Há que se relativizar ambas as conclusões.

Os 19% de votos “certos” de Lula hoje eram 23% quatro meses atrás e 33% há menos de dois anos. Vê-se que “certeza” não é um conceito absoluto em política. A convicção do eleitor é tão volúvel quanto o PMDB. E como a crise econômica só faz piorar, a curva descendente de Lula pode afundar ainda mais.

Um petista poderia argumentar que, do mesmo modo, a rejeição também pode diminuir, como diminuiu em 2006. Em tese, sim, mas reverter uma tendência é sempre mais difícil. E a sangria de Lula dessa vez é muito maior do que na época do mensalão.
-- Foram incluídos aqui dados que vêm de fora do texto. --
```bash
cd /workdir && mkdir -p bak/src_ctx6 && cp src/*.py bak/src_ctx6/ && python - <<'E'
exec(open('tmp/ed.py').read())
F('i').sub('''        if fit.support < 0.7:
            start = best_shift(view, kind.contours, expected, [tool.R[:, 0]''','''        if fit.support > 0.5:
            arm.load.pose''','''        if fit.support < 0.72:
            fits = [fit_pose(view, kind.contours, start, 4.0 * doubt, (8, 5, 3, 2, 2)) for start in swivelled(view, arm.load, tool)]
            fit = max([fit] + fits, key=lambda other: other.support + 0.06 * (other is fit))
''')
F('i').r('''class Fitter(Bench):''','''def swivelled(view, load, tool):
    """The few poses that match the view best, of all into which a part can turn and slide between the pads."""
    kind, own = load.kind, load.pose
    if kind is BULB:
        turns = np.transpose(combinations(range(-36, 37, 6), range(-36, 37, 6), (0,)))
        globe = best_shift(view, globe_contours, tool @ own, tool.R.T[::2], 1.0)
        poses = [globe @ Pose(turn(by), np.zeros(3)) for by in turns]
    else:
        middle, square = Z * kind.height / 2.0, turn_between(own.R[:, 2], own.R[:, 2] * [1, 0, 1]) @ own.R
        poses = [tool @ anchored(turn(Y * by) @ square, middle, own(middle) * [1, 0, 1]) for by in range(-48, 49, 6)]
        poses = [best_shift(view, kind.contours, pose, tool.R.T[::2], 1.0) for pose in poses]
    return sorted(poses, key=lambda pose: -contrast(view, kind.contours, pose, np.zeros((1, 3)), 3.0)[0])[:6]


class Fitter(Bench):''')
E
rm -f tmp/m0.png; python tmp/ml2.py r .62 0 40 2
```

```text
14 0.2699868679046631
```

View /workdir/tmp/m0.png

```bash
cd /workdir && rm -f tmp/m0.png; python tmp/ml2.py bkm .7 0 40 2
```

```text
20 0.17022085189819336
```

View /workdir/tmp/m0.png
O melhor argumento dos lulistas é que o eleitor não rejeita apenas Lula. A rejeição aos seus potenciais adversários varia dos 42% de Marina Silva aos 52% de José Serra, com Aécio Neves (44%), Geraldo Alckmin (47%) e Ciro Gomes (45%) no meio – incluídos aí os 7% de eleitores que rejeitam todos os seis.

Toda eleição é uma comparação. E, em especial no segundo turno, uma comparação negativa: a escolha do mal menor.

Portanto, tão importante quanto quem o eleitor mais aprecia é quem ele mais rejeita. Hoje, há muito mais demonstrações públicas de ódio a Lula do que a qualquer outro presidenciável. Tais amostras representam todo o eleitorado? As pesquisas conhecidas não comparam intensidades de ódios múltiplos.

O que a pesquisa Ibope mostra é que a rejeição a Lula foi a única que cresceu desde outubro. A de Marina caiu oito pontos; a de Ciro, sete; a de Alckmin, cinco; as de Aécio e Serra oscilaram negativamente, dentro da margem de erro.

Porém, nenhum dos cinco conseguiu transformar essa menor rejeição em simpatizantes. Todos continuam com taxas de votos “certos” e “potenciais” equivalentes às que tinham em outubro: 41% (13% de “com certeza” mais 28% de “poderia votar”) para Marina, 40% (15% + 25%) para Aécio, 32% (8% + 24%) para Serra, 30% (23% + 7%) para Alckmin, e 19% (4% + 15%) para Ciro.

Onde foram parar os eleitores que deixaram de rejeitá-los? No muro. Agora, dizem que não os conhecem o suficiente para opinar.

Afinal, Lula está vivo eleitoralmente? Ele tem 13% de eleitores exclusivos, que votariam “com certeza” só nele, contra 8% de Aécio e 7% de Marina. O petista pode estar “inelegível”, mas ainda tem cacife para influir decisivamente na eleição.